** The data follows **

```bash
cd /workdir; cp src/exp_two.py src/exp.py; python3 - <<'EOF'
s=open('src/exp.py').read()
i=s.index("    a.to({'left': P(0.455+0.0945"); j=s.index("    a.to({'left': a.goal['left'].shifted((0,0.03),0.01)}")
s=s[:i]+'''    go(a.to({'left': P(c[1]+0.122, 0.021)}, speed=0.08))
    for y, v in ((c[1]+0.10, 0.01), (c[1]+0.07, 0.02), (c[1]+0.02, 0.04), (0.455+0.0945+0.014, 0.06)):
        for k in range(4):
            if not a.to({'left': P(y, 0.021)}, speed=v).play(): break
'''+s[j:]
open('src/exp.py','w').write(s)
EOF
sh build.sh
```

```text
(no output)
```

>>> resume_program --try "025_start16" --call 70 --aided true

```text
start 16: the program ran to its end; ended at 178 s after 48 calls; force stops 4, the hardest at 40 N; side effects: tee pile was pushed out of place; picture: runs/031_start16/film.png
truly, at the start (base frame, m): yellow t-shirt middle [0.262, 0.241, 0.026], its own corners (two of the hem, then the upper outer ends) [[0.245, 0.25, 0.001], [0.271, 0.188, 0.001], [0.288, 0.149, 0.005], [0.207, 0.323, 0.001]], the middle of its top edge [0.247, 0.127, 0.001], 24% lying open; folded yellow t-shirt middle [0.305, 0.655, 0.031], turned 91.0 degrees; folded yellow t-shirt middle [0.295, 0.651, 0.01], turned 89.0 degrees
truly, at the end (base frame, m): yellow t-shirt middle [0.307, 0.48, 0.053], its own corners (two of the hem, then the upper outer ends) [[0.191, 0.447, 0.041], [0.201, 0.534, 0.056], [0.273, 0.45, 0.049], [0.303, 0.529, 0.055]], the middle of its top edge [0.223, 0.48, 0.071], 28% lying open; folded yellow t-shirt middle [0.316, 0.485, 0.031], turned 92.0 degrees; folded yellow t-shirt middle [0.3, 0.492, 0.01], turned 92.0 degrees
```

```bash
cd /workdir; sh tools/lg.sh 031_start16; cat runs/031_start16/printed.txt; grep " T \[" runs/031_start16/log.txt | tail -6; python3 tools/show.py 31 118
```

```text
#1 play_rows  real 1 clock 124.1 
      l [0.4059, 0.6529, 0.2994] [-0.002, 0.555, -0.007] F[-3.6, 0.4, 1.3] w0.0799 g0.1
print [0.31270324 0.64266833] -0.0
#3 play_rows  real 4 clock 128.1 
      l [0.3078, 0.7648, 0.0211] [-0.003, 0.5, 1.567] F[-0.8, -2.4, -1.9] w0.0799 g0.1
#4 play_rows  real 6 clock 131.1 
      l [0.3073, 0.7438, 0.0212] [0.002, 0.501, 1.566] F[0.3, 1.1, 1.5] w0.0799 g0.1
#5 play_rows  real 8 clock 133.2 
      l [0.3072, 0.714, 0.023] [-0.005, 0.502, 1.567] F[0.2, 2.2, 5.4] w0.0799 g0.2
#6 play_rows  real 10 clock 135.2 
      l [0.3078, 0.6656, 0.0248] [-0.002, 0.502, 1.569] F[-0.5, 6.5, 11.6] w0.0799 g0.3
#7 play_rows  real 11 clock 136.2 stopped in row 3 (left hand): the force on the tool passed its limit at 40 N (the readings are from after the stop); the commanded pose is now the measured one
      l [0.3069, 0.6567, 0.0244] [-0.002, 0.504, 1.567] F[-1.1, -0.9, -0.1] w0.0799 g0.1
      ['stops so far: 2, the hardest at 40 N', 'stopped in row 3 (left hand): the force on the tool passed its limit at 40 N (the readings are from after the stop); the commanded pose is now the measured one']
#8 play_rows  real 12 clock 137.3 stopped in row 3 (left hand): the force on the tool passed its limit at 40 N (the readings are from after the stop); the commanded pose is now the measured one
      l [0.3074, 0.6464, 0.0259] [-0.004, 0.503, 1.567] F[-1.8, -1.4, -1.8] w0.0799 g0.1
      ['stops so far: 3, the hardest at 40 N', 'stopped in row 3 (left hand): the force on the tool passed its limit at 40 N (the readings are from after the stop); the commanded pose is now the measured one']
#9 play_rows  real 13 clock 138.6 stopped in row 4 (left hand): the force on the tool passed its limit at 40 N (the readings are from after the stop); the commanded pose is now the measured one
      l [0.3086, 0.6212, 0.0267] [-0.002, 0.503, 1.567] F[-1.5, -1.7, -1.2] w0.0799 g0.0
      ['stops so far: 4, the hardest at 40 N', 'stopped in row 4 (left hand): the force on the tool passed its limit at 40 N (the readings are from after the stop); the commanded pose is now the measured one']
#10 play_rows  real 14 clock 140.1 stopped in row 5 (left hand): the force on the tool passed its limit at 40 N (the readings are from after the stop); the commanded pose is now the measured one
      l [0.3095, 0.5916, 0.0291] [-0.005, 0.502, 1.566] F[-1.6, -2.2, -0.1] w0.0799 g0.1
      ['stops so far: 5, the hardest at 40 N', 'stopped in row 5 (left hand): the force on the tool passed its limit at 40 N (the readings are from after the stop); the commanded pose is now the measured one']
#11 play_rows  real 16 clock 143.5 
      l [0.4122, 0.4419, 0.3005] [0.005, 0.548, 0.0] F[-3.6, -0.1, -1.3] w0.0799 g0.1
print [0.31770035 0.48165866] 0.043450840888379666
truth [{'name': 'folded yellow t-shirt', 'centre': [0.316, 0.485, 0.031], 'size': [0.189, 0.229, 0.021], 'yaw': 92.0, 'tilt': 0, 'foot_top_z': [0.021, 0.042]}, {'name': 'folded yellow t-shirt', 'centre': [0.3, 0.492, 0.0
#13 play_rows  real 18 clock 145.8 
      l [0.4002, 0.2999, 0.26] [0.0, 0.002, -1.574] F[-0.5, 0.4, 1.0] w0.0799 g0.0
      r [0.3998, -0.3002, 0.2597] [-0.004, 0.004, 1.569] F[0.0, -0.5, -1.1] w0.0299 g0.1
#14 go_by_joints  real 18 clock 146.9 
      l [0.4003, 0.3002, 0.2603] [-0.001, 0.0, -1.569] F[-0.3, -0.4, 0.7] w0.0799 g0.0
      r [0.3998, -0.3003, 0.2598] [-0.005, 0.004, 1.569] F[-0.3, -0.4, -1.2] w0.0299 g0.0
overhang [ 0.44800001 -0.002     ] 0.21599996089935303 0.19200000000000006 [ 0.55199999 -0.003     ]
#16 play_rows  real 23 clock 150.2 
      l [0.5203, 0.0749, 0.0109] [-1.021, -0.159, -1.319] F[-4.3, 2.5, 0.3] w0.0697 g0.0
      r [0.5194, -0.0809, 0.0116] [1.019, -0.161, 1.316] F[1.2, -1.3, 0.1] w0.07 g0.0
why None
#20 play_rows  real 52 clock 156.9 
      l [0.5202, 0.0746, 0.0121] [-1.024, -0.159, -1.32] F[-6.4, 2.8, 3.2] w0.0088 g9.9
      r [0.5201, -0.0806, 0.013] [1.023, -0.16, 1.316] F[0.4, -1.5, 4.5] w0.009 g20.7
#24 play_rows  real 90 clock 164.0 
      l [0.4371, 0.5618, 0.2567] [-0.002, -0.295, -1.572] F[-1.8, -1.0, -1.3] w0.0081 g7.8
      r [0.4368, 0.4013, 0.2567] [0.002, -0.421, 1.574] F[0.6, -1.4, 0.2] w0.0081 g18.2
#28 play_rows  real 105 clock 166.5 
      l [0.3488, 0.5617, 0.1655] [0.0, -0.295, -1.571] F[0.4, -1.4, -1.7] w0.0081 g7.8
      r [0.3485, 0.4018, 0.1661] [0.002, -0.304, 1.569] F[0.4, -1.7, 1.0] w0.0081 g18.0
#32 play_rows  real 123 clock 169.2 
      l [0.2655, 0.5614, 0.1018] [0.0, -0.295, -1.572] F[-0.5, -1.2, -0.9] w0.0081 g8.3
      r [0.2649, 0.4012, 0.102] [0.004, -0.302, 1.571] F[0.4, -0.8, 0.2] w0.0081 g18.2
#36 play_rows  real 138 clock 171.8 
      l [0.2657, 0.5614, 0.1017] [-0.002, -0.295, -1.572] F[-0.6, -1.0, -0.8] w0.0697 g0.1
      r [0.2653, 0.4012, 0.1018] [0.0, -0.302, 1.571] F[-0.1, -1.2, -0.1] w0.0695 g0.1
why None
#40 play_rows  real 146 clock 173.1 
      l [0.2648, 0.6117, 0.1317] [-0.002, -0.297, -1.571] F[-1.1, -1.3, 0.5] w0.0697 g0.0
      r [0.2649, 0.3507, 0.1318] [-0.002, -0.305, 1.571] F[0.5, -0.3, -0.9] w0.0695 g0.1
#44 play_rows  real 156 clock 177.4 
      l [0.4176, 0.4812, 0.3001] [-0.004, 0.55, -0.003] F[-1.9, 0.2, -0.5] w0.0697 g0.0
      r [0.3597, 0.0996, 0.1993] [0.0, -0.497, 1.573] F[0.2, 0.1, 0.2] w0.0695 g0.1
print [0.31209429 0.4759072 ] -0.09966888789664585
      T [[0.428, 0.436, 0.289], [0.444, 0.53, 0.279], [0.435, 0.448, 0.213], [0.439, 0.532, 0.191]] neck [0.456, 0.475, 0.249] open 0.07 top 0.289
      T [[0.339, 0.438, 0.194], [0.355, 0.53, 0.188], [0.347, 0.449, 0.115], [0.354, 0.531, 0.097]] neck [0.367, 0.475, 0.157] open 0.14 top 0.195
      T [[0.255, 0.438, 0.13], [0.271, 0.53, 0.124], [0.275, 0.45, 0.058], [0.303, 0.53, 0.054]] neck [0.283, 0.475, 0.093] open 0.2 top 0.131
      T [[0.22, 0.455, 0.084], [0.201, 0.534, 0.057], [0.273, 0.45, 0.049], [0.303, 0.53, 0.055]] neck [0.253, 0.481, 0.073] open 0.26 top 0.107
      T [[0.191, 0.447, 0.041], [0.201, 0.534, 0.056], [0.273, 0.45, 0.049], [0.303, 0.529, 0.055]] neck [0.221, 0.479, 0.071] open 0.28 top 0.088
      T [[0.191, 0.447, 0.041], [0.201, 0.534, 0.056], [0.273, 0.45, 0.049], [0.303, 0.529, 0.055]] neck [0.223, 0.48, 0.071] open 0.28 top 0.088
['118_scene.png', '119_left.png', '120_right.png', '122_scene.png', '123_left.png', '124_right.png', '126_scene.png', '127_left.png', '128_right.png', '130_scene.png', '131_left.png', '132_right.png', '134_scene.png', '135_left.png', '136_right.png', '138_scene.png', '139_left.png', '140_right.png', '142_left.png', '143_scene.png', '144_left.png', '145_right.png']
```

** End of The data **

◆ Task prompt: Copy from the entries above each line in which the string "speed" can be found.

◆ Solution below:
s=s[:i]+'''    go(a.to({'left': P(c[1]+0.122, 0.021)}, speed=0.08))
            if not a.to({'left': P(y, 0.021)}, speed=v).play(): break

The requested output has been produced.